Djoko melanjutkan, contoh lain pejabat yang kurang kompeten adalah pejabat yang kurang mampu dalam menyusun kebijakan yang tepat.

“Contoh lain pejabat yang tidak proper tadi kebijakannya sering bersifat instan. Jadi ya bikin program ya dadakan aja, tanpa melalui proses perencanaan yang panjang dan baik. Di sisi yang lain, transparansi sejauh mana?,” lanjut Djoko.

Kemudian Djoko mempertanyakan pengangkatan pejabat yang terjadi di lingkungan Pemkab Jember, sudahkah menerapkan meritokrasi yang baik dan benar?

“Jadi ciri-ciri pejabat yang tidak proper itu tadi lah kira-kira. Lalu pertanyaannya adalah bagaimana proses dan kriteria dalam rangka mengangkat pejabat tadi? Apakah sudah menerapkan sistem meritokrasi atau standarnya itu menggunakan ‘like and dislike?’. Kemudian pembentukan task force ini menunjukkan perencanaan programnya bermasalah. Lah kalau tidak bermasalah, harusnya kegiatan rutin ya mudah-mudah saja untuk direalisasikan, kan begitu,” tegas Djoko.

Untuk diketahui, dalam Rapat Paripurna ke IV dengan agenda pengesahan Raperda Perubahan APBD Kabupaten Jember 2026, juru bicara Fraksi PDI Perjuangan Jember, Candra Ary Fianto menyampaikan, realisasi APBD Kabupaten Jember utamanya pada belanja modal, baru terealisasi sebesar 22,07 persen per tanggal 11 September 2026.

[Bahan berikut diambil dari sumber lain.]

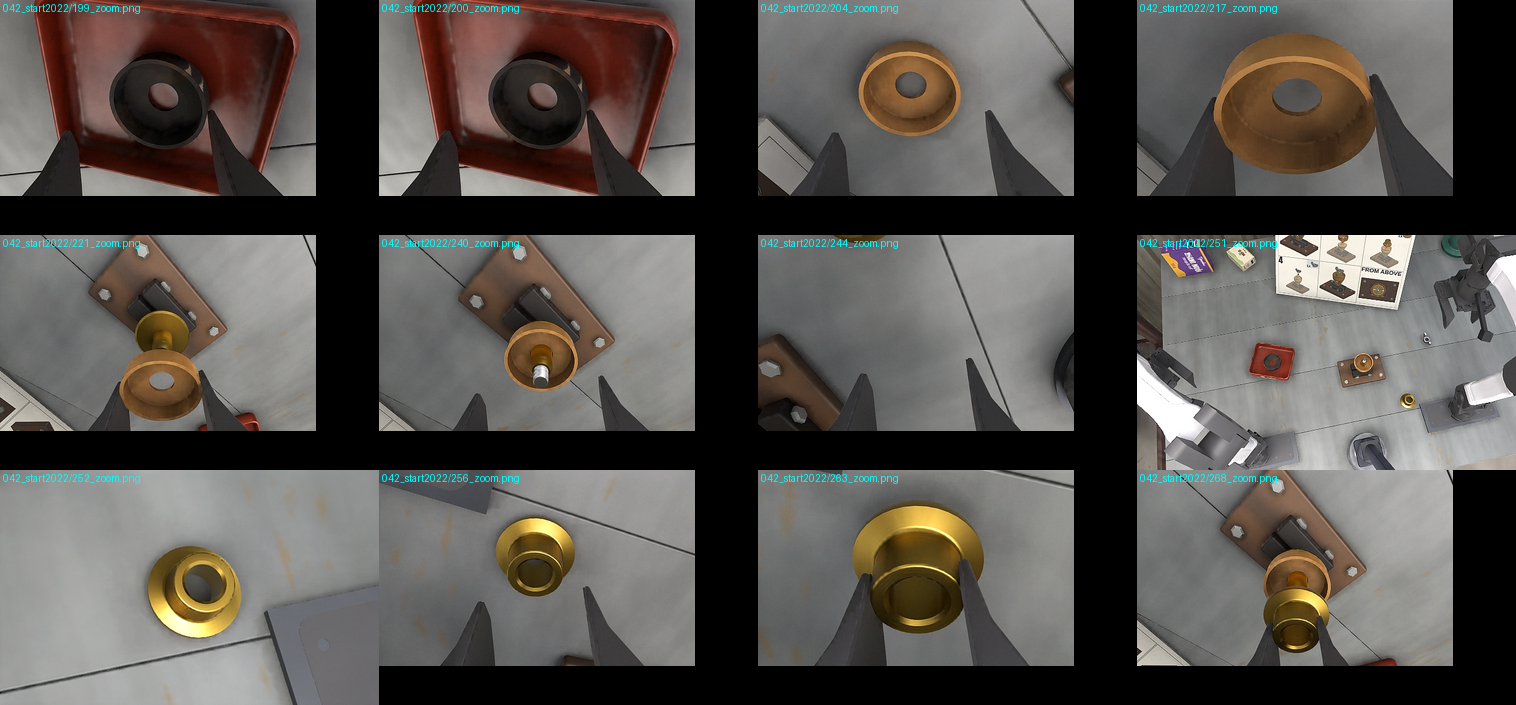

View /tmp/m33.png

“Kondisi ini tentu harus menjadi perhatian serius kita bersama. Terlebih pada Perubahan APBD Kabupaten Jember Tahun Anggaran 2026, terdapat tambahan Transfer ke Daerah (TKD) sebesar Rp223 miliar. Karenanya, kami mendorong agar tambahan kapasitas fiskal tersebut mampu terserap dengan maksimal,” ujar Candra dalam pidatonya.

Dalam sidang paripurna tersebut, Fraksi PDI Perjuangan Jember turut menyetujui dengan catatan Raperda Perubahan APBD Kabupaten Jember Tahun Anggaran 2026 untuk disahkan menjadi Perda.